Mirtha Dermisache: The Otherness of the Writings

 

[…] In a key article published in 1970, Edgardo Cozarinsky writes about Jorge Romero Brest connecting her with the Paidós publishing house, which offered to publish a selection of writings from the first book dating from 1967 in the form of a portfolio, as is done for engravings. She refused because it was a book and because it should be edited as such and in its entirety. While this attempted matchmaking failed, new opportunities presented themselves at the invitation of Jorge Glusberg, who had just created the Centro de Arte y Comunicación (CAyC).

 

[…] Therefore, it is logical that the work would take on an editorial dimension.

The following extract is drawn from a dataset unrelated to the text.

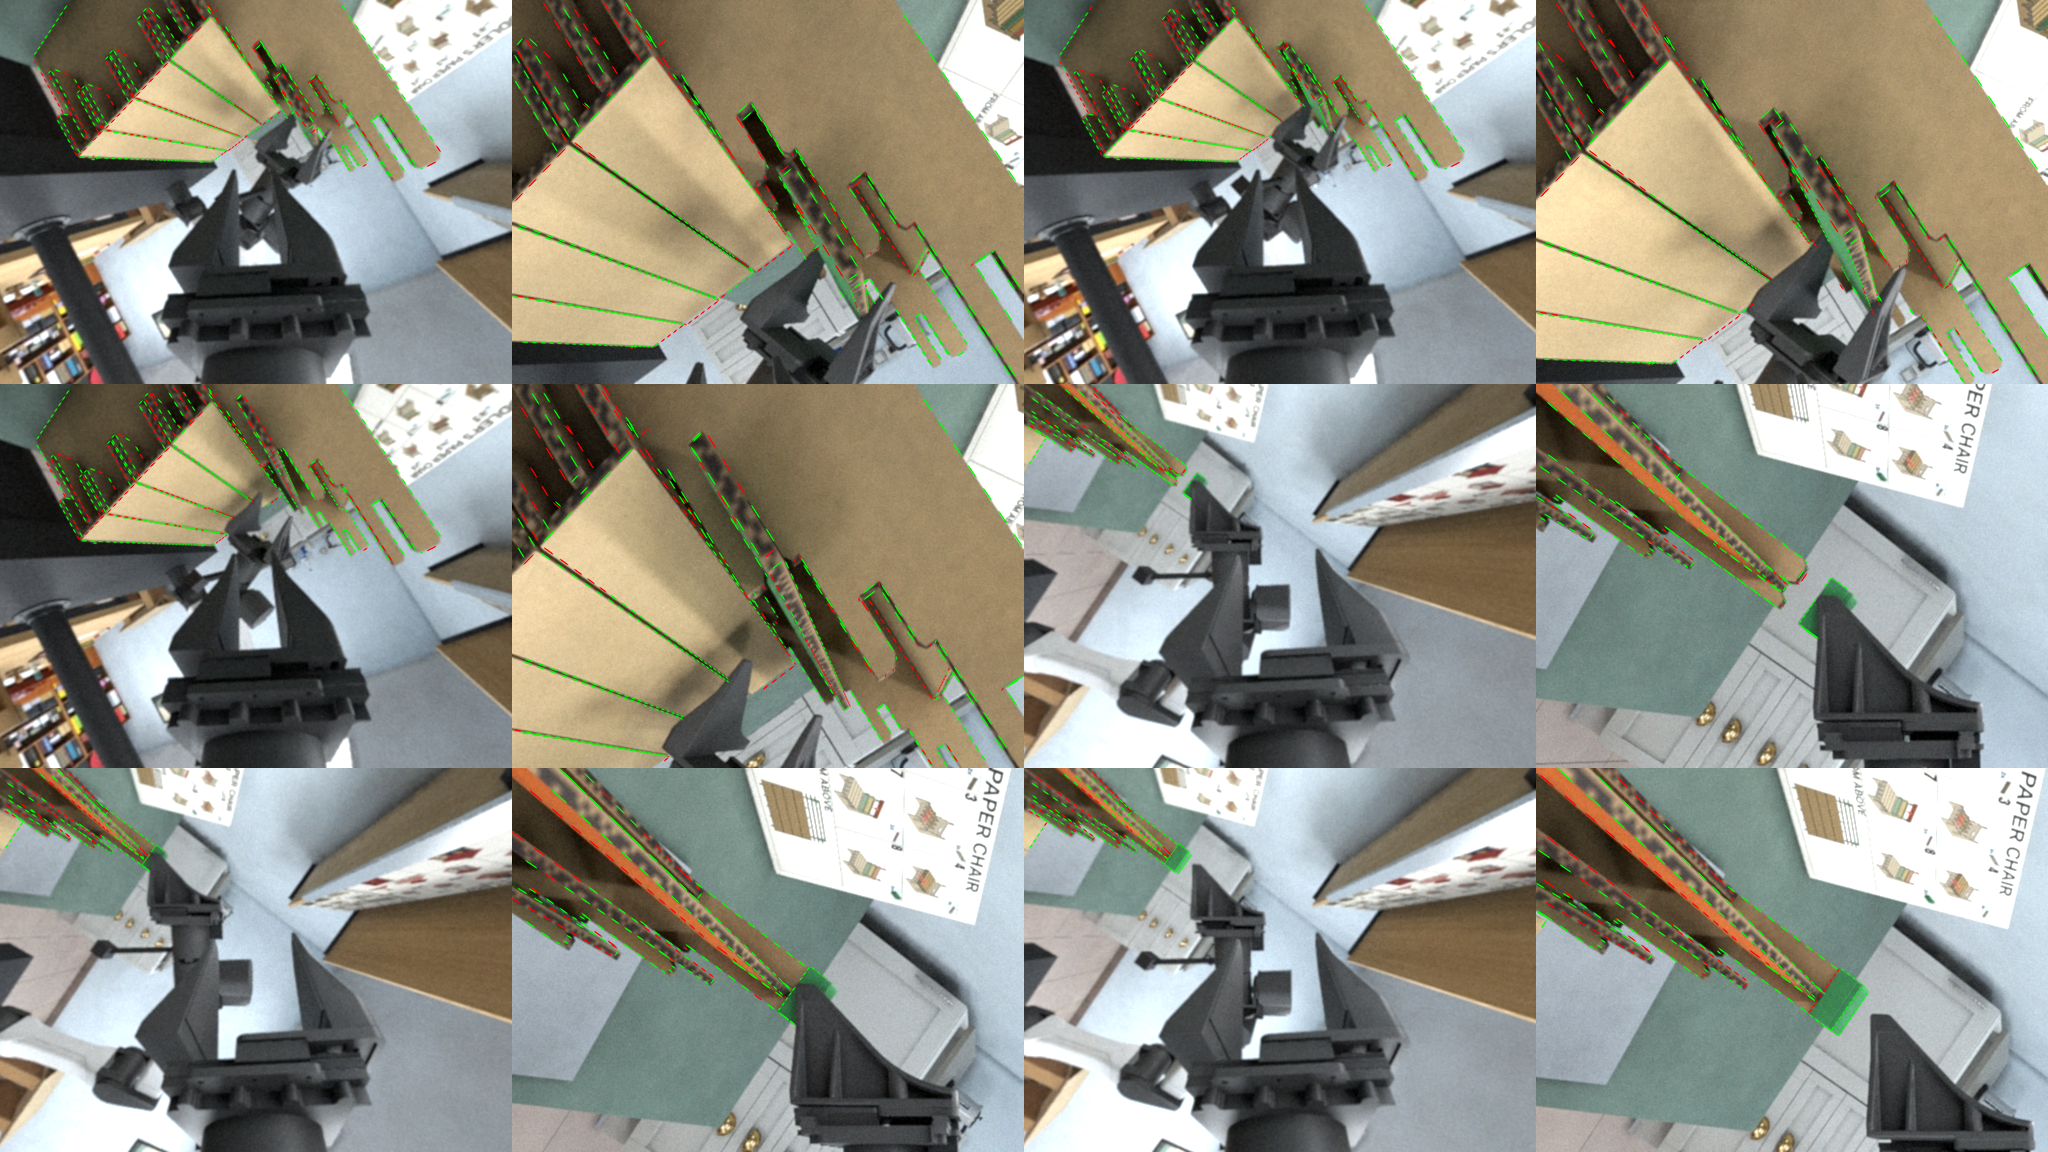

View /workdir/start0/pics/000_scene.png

In this way, Mirtha Dermisache is a pioneering artist in the field of artists’ publications in Latin America, along with Edgardo-Antonio Vigo, Carlos Ginzburg, Ulises Carrión, the brothers Augusto and Haroldo de Campos, Julio Plaza, Décio Pignatari or even Wlademir Dias-Pino and Álvaro de Sá; and maybe even more than them since she designed her work as a whole from this perspective

 

[…] The first publication was printed on the occasion of the exhibition, Arte de Sistemas, at the Museo de Arte Moderno de Buenos Aires in 1971. It was one of the many Cartas produced the previous year. In 1972, on the occasion of Arte de Sistemas II, more than a thousand copies of Diario N. 1, Año 1 came out; long considered to be an abstract of Mirtha Dermisache’s work. Through its structure, the journal is particularly well-suited to its purpose since the division of the space in the form of articles and sections and their organization in columns or in boxes allows for the visualization of independent graphic developments while playing with a variety of heights, widths, rhythms and intensities.

 

[…] Next to come was Libro n° 1, 1969, also published by CAyC on the occasion of the Kunstsystemen in Latijns-Amerika exhibit at the Internationaal Cultureel Centrum in Antwerp in 1974 and the meeting with Guy Schraenen, who published the third edition of Diario, Cahier n° 1 in 1975, 4 Cartes postales in 1978, and a few other works (specifically in issue no. 1 of the magazine Axe).

 

[…] Thus, in 2004, I suggested that Mirtha Dermisache create the first “publishing installation” (“dispositif éditorial”) made up of twelve chairs and ten tables on which an offset printing of 400 copies of 9 Newsletters & 1 Reportaje was placed. The public was invited to experience this reading and to make its own publishing selection in the body itself of the installation. This suggestion was the forerunner of the decision, in 2010, to use alternative photographic processes in order to generate variants of one single work and to update it by creating new forms. For the publication of Texto, 1974, there were 24 of these variants divided into eight copies; they will next serve as a matrix for the production of a new rendering, a publication of 500 copies. These few examples suffice to give the scale and the meaning of the publishing dimension in Mirtha Dermisache’s work. Her purpose has never been to give a definitive form to the writings, the objects or the arrangements that support them, but rather to bring the reader’s focus and expression to the heart of this process.